Keywords: Pulmonary mucinous cystadenoma (PMCA), pulmonary mucinous cystadenocarcinoma (PMCAC), rare lung tumor, malignant transformation, carcinoembryonic antigen (CEA)
Introduction
Mucinous cystadenoma is defined as “a localized cystic mass filled with mucin and surrounded by a fibrous wall lined by well-differentiated columnar mucinous epithelium” (1). The benign tumor is commonly found in pancreas and ovaries, as well as in the appendix (2-4). In the lung, however, only a few cases have been reported world-wide (5-7). The usually unilocular tumor can be located in the periphery of any lobe of the lung. Since the first description by Eck et al. in 1969 and a report by Sambrook Gowar in 1978, primary pulmonary mucinous cystic neoplasia has been recognized as a separate entity (8-10).

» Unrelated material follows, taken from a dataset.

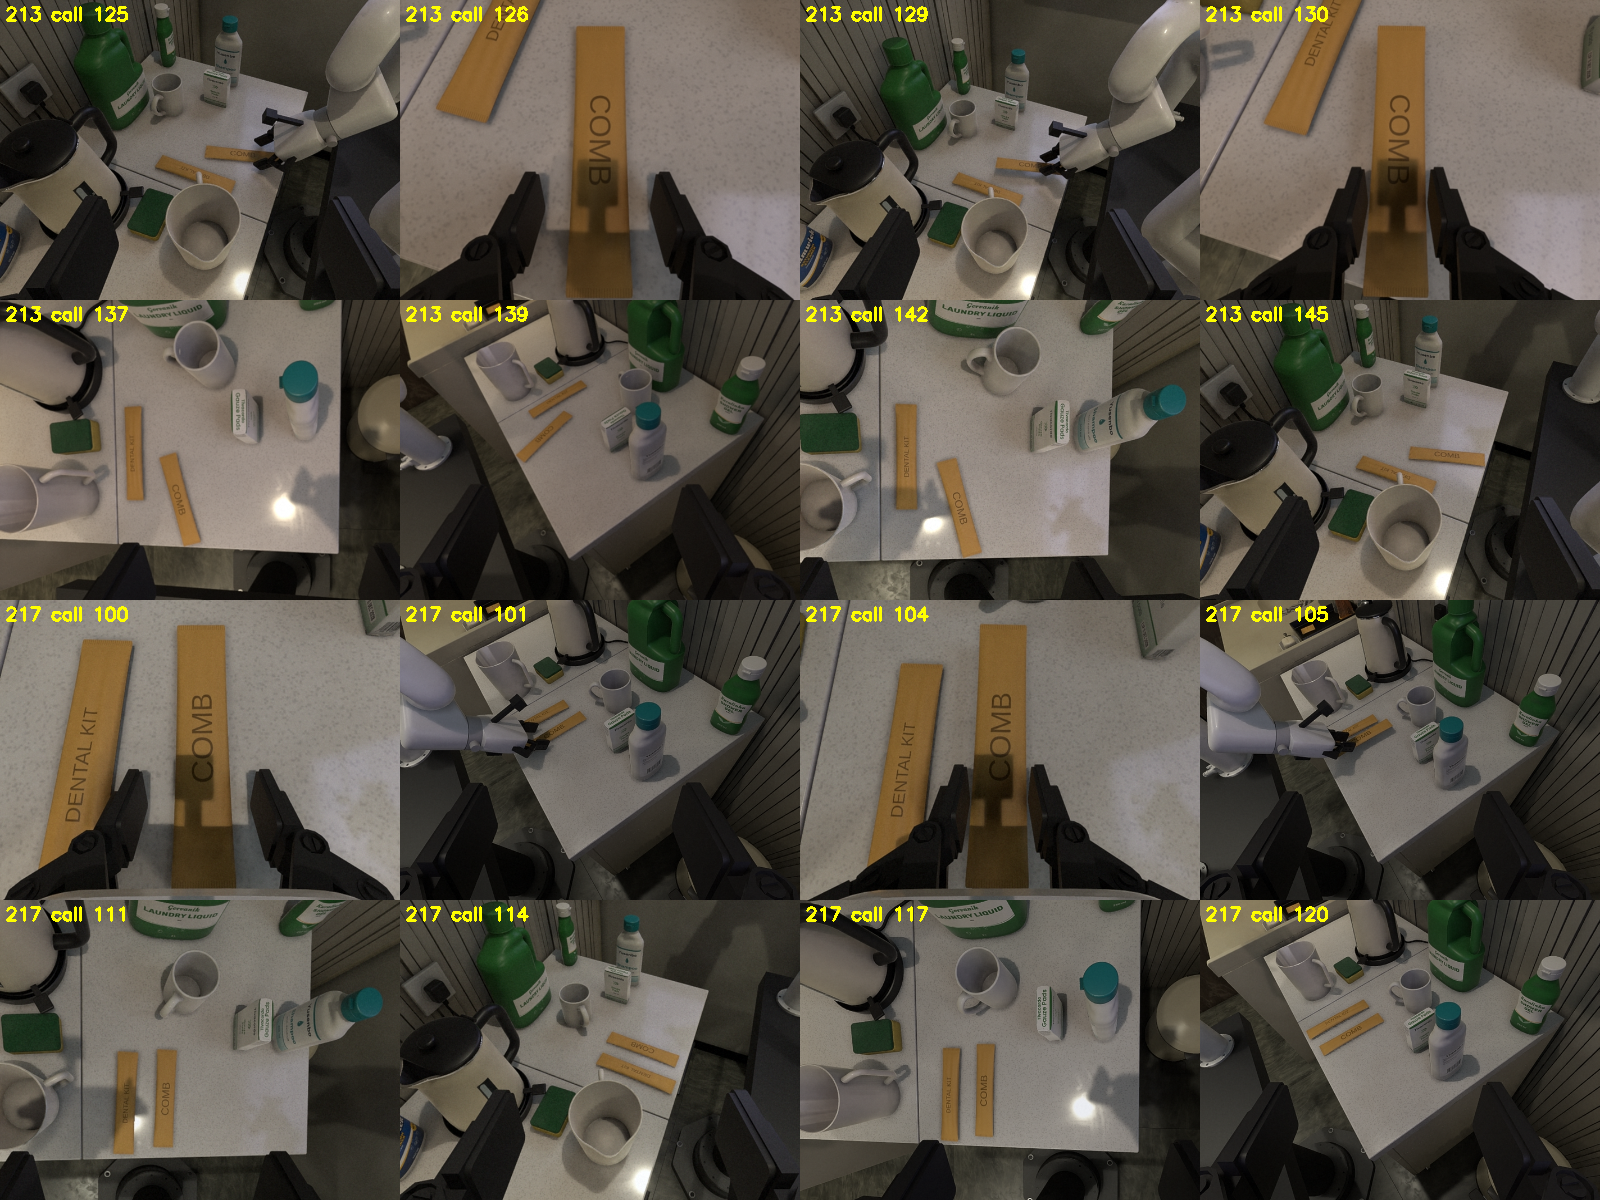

Following the classification of Gao et al. according to pathologic features there is benign pulmonary mucinous cystadenoma (PMCA), pulmonary mucinous tumor of borderline malignancy [with atypia; postmortem computed tomography angiography (PMCT-A)] and pulmonary mucinous cystadenocarcinoma (PMCAC) (8).
The main differential diagnoses for PMCA and PMCAC are bronchioalveolar carcinoma, solitary metastatic mucinous tumors from other organs and bronchial mucous gland adenoma (11). According to the 2015 WHO classification of tumors of the lung, pleura, thymus and heart, the term mucinous cystadenocarcinoma has been discontinued and the entity has been included under the category of colloid adenocarcinoma (12). For simplification, especially with regard to the review we have kept the old term “mucinous cystadenocarcinoma” throughout the manuscript.
Case presentation
A 58-year old female with a history of recurrent airway infections was admitted to the hospital with cough, dyspnea and pain in the left lower side of the chest. Serum C-reactive protein (CRP) levels were only moderately elevated. The chest X-ray revealed a large opacity in the left upper lobe of the lung. A CT scan was initiated, confirming a 12.0 cm × 7.5 cm smooth margined homogeneous mass in the left upper lobe with adjacent atelectasis, inflammatory infiltrate and mediastinal lymphadenopathy (Figure 1).
Figure 1.
Smooth margined mass with homogenous density and adjacent inflammatory infiltrate and atelectasis. Mediastinal lymphadenopathy.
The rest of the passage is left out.